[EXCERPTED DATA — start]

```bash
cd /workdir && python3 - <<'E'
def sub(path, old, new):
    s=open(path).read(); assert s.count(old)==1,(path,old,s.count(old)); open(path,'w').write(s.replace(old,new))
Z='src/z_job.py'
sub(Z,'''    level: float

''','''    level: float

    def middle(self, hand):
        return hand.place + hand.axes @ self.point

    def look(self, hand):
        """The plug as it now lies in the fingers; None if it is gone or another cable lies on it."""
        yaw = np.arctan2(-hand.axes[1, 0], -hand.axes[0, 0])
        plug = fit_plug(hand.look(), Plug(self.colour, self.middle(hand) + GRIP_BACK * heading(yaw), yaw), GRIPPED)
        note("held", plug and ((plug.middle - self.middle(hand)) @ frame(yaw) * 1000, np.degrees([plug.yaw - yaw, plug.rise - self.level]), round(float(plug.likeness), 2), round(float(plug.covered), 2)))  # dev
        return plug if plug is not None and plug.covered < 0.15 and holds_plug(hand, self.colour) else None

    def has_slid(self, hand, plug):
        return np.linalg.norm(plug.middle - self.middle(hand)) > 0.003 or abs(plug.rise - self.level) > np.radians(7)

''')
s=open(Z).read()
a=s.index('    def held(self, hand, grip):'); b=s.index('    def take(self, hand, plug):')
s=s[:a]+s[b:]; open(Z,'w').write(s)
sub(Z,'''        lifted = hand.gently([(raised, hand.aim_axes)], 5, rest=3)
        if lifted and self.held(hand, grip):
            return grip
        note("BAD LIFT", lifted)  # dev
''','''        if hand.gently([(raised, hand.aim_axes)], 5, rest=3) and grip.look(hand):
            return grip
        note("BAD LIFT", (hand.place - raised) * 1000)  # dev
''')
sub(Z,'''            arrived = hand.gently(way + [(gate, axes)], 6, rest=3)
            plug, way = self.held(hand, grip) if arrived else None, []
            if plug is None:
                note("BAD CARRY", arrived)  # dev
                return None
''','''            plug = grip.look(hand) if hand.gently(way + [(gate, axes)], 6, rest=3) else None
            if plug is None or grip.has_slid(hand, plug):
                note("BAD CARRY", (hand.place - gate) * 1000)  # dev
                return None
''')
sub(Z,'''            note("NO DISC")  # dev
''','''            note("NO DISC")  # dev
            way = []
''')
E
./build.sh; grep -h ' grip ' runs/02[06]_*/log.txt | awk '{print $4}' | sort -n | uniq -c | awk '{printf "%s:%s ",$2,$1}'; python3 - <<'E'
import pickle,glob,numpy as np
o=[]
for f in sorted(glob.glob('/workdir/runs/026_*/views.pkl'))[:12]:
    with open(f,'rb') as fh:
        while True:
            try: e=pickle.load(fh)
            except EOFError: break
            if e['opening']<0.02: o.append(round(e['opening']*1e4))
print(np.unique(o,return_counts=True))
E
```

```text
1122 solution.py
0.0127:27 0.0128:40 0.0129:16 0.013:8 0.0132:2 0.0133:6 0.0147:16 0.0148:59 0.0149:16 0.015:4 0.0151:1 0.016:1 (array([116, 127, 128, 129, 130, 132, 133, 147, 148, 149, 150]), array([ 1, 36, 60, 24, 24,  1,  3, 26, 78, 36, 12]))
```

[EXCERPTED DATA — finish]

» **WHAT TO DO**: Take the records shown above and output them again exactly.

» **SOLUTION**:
```bash
cd /workdir && python3 - <<'E'
def sub(path, old, new):
    s=open(path).read(); assert s.count(old)==1,(path,old,s.count(old)); open(path,'w').write(s.replace(old,new))
Z='src/z_job.py'
sub(Z,'''    level: float

''','''    level: float

    def middle(self, hand):
        return hand.place + hand.axes @ self.point

    def look(self, hand):
        """The plug as it now lies in the fingers; None if it is gone or another cable lies on it."""
        yaw = np.arctan2(-hand.axes[1, 0], -hand.axes[0, 0])
        plug = fit_plug(hand.look(), Plug(self.colour, self.middle(hand) + GRIP_BACK * heading(yaw), yaw), GRIPPED)
        note("held", plug and ((plug.middle - self.middle(hand)) @ frame(yaw) * 1000, np.degrees([plug.yaw - yaw, plug.rise - self.level]), round(float(plug.likeness), 2), round(float(plug.covered), 2)))  # dev
        return plug if plug is not None and plug.covered < 0.15 and holds_plug(hand, self.colour) else None

    def has_slid(self, hand, plug):
        return np.linalg.norm(plug.middle - self.middle(hand)) > 0.003 or abs(plug.rise - self.level) > np.radians(7)

''')
s=open(Z).read()
a=s.index('    def held(self, hand, grip):'); b=s.index('    def take(self, hand, plug):')
s=s[:a]+s[b:]; open(Z,'w').write(s)
sub(Z,'''        lifted = hand.gently([(raised, hand.aim_axes)], 5, rest=3)
        if lifted and self.held(hand, grip):
            return grip
        note("BAD LIFT", lifted)  # dev
''','''        if hand.gently([(raised, hand.aim_axes)], 5, rest=3) and grip.look(hand):
            return grip
        note("BAD LIFT", (hand.place - raised) * 1000)  # dev
''')
sub(Z,'''            arrived = hand.gently(way + [(gate, axes)], 6, rest=3)
            plug, way = self.held(hand, grip) if arrived else None, []
            if plug is None:
                note("BAD CARRY", arrived)  # dev
                return None
''','''            plug = grip.look(hand) if hand.gently(way + [(gate, axes)], 6, rest=3) else None
            if plug is None or grip.has_slid(hand, plug):
                note("BAD CARRY", (hand.place - gate) * 1000)  # dev
                return None
''')
sub(Z,'''            note("NO DISC")  # dev
''','''            note("NO DISC")  # dev
            way = []
''')
E
./build.sh; grep -h ' grip ' runs/02[06]_*/log.txt | awk '{print $4}' | sort -n | uniq -c | awk '{printf "%s:%s ",$2,$1}'; python3 - <<'E'
import pickle,glob,numpy as np
o=[]
for f in sorted(glob.glob('/workdir/runs/026_*/views.pkl'))[:12]:
    with open(f,'rb') as fh:
        while True:
            try: e=pickle.load(fh)
            except EOFError: break
            if e['opening']<0.02: o.append(round(e['opening']*1e4))
print(np.unique(o,return_counts=True))
E
```

```text
1122 solution.py
0.0127:27 0.0128:40 0.0129:16 0.013:8 0.0132:2 0.0133:6 0.0147:16 0.0148:59 0.0149:16 0.015:4 0.0151:1 0.016:1 (array([116, 127, 128, 129, 130, 132, 133, 147, 148, 149, 150]), array([ 1, 36, 60, 24, 24,  1,  3, 26, 78, 36, 12]))
```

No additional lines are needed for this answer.